En el reflejo, el hombre exhibía una combinación de protección y debilidad que hacía lícito que posara sus ojos en el pecho de la muchacha. Un extremo de su bufanda le servía de almohada, el resto le cubría el cuello y la boca. De tanto en tanto, el paño parecía obstaculizarle la respiración, pero antes de que él manifestara el menor signo de molestia la muchacha se la reacomodaba con suavidad. El procedimiento se repitió tantas veces que Shimamura empezó a sentir impaciencia. Lo mismo ocurría con el sobretodo: cada vez que se abría uno de los faldones, la muchacha se apresuraba a colocarlo en su lugar, cubriendo las piernas del hombre. Todo era completamente natural, como si ambos estuvieran igualmente decididos a repetir esa rutina durante lo que restaba del viaje. Shimamura contemplaba la escena sin sentir ni el menor asomo del dolor que suscita lo verdaderamente triste. Más bien era como asistir a la escena de un sueño, seguramente por el efecto de verla reflejada en el cristal, superpuesta al paisaje nocturno.

Las dos figuras, transparentes e intangibles, y el fondo, cada vez más difuso en la oscuridad creciente del crepúsculo, se fundían en una atmósfera ajena a este mundo. Cuando una mínima variación en las montañas lejanas se sobreimprimía al rostro de la muchacha, Shimamura sentía una turbación de inexpresable belleza en el pecho. En el cielo aún se veían restos rojos del atardecer. Todo contorno individual se perdía en la distancia, el monótono paisaje de la montaña se hacía aún más vago a medida que se apagaban los últimos restos de color. Nada atraía la mirada, sólo quedaba dejarse llevar. Mientras subía al coche, Shimamura miró los delicados carámbanos que colgaban goteantes del alero de la estación. El blanco de la nieve en el techo los hacía aún más blancos, como si un manto de silencio hubiera caído sobre la tierra.
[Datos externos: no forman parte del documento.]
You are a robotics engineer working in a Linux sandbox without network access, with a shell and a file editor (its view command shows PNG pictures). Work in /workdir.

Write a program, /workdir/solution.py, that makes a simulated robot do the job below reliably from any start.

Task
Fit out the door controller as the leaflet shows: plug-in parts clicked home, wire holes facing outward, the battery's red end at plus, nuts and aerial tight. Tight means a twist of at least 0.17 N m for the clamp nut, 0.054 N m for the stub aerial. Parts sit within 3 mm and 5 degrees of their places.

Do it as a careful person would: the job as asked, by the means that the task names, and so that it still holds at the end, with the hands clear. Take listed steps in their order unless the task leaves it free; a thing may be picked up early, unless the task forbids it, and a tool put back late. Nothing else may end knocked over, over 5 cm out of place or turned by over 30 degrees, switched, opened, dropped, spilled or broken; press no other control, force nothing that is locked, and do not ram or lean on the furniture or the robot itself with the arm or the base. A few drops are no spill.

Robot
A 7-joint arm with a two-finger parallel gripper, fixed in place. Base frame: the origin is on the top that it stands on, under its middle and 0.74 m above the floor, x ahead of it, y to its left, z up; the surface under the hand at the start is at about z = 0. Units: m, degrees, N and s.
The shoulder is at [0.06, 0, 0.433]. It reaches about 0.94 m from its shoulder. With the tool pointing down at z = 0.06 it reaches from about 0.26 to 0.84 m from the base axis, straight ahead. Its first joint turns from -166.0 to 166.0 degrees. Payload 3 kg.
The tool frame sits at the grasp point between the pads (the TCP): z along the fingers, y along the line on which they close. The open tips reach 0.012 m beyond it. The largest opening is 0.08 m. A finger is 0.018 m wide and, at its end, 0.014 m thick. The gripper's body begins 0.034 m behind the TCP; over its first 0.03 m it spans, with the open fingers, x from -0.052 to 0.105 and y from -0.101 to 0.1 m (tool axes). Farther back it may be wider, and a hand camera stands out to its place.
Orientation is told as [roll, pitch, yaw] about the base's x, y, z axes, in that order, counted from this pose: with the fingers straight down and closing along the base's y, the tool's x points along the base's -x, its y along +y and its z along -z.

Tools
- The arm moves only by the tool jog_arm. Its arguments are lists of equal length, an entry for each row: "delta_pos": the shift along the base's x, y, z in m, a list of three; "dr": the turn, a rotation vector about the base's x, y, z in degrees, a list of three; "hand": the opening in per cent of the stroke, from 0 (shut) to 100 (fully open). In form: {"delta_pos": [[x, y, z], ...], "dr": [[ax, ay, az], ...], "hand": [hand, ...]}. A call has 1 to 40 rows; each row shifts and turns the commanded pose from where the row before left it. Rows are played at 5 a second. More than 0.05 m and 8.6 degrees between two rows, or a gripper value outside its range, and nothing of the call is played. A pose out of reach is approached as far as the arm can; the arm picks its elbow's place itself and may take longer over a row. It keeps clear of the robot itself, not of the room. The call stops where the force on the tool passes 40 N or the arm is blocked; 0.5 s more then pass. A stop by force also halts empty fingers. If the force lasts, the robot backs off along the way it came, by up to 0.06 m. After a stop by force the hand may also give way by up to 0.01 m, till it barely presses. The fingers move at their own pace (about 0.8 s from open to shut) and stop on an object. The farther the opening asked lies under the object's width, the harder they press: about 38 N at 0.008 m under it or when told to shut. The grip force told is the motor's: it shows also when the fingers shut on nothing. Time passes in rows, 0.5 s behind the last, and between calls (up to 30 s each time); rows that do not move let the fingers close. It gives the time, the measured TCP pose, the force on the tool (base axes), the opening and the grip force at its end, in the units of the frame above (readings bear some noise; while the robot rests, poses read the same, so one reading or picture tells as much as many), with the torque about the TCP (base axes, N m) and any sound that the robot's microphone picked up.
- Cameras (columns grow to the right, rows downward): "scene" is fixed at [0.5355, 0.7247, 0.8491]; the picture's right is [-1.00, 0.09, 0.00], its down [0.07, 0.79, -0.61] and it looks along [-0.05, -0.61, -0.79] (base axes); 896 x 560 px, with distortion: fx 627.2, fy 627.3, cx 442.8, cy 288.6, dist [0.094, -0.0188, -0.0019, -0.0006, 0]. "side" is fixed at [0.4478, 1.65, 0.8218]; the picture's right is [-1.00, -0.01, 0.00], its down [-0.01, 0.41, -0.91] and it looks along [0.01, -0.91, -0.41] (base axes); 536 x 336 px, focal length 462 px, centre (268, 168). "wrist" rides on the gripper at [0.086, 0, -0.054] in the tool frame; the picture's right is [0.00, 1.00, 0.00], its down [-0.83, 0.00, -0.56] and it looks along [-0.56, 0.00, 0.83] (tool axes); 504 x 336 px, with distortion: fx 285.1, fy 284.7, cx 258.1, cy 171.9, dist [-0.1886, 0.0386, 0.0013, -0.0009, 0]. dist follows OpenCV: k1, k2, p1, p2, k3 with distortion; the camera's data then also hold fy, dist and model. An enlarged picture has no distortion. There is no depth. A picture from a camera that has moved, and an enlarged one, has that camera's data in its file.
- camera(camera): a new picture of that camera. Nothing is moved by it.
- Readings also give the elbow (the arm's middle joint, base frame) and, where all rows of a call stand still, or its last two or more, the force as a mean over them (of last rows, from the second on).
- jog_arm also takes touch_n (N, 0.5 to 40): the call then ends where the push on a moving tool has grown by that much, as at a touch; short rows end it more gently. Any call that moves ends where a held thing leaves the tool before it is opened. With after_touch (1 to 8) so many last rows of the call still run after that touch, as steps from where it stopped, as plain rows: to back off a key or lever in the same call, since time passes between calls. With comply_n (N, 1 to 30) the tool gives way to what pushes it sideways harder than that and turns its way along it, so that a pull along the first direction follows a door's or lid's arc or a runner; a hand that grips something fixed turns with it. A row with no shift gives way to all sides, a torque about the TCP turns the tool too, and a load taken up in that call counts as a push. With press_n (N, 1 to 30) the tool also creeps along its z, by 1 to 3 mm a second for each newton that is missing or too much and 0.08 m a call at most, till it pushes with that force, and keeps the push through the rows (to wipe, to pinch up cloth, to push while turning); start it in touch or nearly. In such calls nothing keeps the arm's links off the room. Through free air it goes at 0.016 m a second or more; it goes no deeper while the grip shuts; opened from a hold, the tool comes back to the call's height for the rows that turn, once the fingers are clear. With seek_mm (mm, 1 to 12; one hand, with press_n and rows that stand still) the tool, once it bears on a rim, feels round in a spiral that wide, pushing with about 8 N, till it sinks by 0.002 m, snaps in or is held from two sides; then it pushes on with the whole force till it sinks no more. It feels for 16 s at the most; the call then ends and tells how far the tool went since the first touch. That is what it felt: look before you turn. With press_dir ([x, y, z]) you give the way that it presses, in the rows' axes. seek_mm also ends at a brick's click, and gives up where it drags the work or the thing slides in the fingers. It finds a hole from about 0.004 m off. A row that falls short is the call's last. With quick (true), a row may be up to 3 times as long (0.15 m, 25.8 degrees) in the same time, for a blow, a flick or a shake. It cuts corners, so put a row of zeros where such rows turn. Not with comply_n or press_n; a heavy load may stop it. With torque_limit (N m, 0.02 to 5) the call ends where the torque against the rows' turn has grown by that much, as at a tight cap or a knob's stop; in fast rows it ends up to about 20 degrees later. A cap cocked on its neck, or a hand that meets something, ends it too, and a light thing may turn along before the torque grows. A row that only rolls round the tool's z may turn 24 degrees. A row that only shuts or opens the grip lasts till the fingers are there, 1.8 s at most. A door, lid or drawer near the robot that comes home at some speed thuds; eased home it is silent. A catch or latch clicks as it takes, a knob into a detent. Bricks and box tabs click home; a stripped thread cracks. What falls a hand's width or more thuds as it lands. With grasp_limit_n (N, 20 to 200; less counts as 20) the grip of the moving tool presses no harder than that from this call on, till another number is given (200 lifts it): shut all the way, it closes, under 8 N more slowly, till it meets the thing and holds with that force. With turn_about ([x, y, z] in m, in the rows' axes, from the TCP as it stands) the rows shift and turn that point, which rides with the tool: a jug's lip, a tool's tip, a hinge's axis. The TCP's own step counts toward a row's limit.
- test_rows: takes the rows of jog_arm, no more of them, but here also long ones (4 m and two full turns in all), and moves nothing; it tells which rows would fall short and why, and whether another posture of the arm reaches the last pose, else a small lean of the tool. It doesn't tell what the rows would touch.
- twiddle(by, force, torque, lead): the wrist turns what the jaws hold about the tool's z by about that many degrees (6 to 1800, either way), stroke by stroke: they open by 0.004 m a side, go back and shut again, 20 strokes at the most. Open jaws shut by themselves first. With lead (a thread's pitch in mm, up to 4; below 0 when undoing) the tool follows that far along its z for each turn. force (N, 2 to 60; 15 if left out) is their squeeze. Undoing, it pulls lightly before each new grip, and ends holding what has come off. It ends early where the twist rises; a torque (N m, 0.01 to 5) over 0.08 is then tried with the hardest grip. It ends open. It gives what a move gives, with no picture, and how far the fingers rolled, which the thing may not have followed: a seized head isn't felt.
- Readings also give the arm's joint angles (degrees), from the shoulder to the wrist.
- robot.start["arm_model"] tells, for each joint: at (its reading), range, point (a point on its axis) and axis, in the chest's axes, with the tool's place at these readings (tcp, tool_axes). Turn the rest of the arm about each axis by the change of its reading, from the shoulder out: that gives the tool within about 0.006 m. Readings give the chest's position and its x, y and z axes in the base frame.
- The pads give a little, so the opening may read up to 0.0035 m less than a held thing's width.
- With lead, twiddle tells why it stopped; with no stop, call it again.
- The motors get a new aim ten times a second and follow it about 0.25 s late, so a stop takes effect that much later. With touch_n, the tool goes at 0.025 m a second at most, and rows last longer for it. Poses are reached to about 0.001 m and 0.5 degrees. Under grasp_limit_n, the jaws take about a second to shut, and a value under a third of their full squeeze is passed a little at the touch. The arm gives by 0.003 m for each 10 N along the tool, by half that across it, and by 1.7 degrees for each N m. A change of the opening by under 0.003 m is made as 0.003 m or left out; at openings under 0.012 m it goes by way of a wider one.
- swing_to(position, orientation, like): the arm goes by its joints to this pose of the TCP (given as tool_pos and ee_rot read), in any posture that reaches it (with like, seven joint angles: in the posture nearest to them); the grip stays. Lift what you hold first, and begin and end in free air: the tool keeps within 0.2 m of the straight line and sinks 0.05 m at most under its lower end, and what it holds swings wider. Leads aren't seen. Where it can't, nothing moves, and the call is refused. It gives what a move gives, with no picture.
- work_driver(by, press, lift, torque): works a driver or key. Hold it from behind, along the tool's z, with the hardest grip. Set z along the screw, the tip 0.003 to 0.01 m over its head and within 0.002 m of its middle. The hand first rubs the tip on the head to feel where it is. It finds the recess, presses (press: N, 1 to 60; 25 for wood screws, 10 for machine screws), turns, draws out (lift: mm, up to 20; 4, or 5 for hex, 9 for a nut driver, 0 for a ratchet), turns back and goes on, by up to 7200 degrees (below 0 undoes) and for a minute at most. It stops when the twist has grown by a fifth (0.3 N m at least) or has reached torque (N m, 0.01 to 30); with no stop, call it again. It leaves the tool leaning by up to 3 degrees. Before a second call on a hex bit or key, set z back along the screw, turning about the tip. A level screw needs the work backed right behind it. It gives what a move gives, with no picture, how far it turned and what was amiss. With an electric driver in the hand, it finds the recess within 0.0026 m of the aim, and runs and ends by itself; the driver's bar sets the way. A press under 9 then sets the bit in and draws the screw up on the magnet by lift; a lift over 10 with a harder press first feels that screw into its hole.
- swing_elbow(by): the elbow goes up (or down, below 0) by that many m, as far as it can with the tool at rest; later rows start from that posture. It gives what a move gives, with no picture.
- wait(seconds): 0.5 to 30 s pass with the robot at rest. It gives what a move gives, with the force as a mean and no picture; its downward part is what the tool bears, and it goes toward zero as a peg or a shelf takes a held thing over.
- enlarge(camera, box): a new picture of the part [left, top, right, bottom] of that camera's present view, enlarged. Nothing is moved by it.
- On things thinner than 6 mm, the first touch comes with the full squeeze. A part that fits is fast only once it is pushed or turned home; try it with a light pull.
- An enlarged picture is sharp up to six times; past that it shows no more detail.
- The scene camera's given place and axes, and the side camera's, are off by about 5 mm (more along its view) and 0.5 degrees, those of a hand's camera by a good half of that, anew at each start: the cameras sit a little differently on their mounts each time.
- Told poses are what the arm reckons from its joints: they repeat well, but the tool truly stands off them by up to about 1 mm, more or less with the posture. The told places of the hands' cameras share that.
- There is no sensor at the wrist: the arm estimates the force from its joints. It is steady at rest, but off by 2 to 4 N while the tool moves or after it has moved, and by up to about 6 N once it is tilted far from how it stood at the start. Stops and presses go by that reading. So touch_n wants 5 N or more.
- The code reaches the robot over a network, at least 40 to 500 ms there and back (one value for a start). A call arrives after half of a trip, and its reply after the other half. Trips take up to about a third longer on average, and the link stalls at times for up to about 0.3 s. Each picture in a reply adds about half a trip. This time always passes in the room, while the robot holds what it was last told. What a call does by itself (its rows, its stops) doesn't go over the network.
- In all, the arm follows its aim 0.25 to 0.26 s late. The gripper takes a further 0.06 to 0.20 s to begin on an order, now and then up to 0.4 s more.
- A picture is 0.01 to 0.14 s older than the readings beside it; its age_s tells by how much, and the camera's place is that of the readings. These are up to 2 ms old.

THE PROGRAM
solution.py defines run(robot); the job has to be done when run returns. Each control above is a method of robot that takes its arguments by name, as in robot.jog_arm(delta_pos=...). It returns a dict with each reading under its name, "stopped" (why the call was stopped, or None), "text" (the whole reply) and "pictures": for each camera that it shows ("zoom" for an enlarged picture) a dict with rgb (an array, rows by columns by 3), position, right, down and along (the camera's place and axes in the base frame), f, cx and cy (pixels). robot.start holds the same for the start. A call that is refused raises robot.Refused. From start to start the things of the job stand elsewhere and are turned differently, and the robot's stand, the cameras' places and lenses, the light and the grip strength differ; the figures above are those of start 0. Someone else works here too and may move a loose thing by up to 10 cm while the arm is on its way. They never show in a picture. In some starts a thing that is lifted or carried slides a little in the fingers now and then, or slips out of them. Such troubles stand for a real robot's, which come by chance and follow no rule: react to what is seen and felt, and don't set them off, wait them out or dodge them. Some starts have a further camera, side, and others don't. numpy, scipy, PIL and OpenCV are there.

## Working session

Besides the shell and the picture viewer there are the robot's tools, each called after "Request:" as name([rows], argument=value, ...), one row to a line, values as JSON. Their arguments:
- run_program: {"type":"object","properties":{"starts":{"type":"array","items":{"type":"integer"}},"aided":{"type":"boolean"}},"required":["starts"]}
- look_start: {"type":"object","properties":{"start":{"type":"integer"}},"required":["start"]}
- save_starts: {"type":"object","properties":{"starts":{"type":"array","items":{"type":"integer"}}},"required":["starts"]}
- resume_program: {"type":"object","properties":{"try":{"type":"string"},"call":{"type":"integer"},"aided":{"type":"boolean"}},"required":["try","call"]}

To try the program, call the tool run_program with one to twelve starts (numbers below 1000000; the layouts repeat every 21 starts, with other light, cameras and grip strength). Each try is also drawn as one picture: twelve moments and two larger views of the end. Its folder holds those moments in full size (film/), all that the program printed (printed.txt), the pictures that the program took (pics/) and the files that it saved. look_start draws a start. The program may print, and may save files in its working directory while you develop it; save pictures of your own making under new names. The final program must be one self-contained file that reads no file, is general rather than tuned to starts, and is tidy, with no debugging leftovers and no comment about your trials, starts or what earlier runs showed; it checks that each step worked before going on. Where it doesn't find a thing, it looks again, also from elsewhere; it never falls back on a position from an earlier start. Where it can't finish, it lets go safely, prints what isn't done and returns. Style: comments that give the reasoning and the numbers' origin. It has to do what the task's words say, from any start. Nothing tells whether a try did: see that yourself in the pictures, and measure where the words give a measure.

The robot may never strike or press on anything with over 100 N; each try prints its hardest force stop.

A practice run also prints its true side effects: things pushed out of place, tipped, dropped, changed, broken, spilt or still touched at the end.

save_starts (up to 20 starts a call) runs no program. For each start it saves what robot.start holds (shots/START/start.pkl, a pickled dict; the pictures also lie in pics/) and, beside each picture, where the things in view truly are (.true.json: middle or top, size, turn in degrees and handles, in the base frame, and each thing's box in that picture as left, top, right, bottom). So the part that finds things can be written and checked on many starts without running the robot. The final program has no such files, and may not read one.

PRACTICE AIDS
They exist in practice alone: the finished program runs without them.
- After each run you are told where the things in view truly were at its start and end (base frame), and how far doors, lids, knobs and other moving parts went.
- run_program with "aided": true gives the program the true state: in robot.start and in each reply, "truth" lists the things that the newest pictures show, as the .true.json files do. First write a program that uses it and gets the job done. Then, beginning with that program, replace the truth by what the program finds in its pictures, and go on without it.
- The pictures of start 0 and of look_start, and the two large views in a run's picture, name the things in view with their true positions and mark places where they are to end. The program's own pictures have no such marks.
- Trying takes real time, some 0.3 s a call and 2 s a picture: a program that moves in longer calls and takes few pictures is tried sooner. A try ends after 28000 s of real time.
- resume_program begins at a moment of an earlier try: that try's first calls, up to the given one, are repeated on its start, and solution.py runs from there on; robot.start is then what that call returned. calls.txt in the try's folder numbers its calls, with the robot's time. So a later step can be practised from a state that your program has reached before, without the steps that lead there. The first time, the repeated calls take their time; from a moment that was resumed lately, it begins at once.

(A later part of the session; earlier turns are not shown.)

—El frío aquí arriba es diferente. Se siente diferente cuando uno toca algo.

—El año pasado tuvimos más de tres metros de nieve.

—¿Siempre es igual?

—Por lo general no pasa de dos.

—¿Cuándo empiezan las nevadas fuertes?

—Están por empezar. Hoy tuvimos treinta centímetros, pero buena parte se ha derretido ya.

—¿Buena parte?

—Y en cualquier momento tendremos la primera nevada fuerte.

Eran los primeros días de diciembre. Shimamura aspiró hondo. Primero sintió que se le cortaba la respiración pero luego el aire frío le aclaró la cabeza como limpiándolo por dentro.

—¿Sigue aquí la muchacha que vivía con la maestra de música?

—Sigue. ¿No la vio en la estación? La de la capa azul.

—¿Era ella? ¿Podemos llamarla más tarde?

—¿Esta noche?

—Sí, esta noche.

—Tengo entendido que el hijo de la maestra de música venía en el mismo tren que usted. Por eso estaba ella en la estación.

De manera que el pasajero enfermo que había estado contemplando durante el viaje era el hijo de la maestra de música. La maestra de música en cuya casa vivía la mujer que Shimamura había venido a ver. Un asomo de escalofrío acompañó el descubrimiento, tan leve que lo que sorprendió a Shimamura fue lo poco que le impresionaba aquella coincidencia.

En algún lugar de su corazón, sintió que se formaba una pregunta con tanta nitidez como si estuviera corporizándose delante de él: ¿qué relación había entre la mujer que su mano comenzó a recordar durante el viaje y aquella en cuyo ojo se había reflejado la luz de la montaña? ¿O era que aún no terminaba de librarse del embrujo del paisaje crepuscular visto desde aquella ventanilla? ¿O todo era un símbolo de que el paso del tiempo fluía como aquel paisaje de montaña?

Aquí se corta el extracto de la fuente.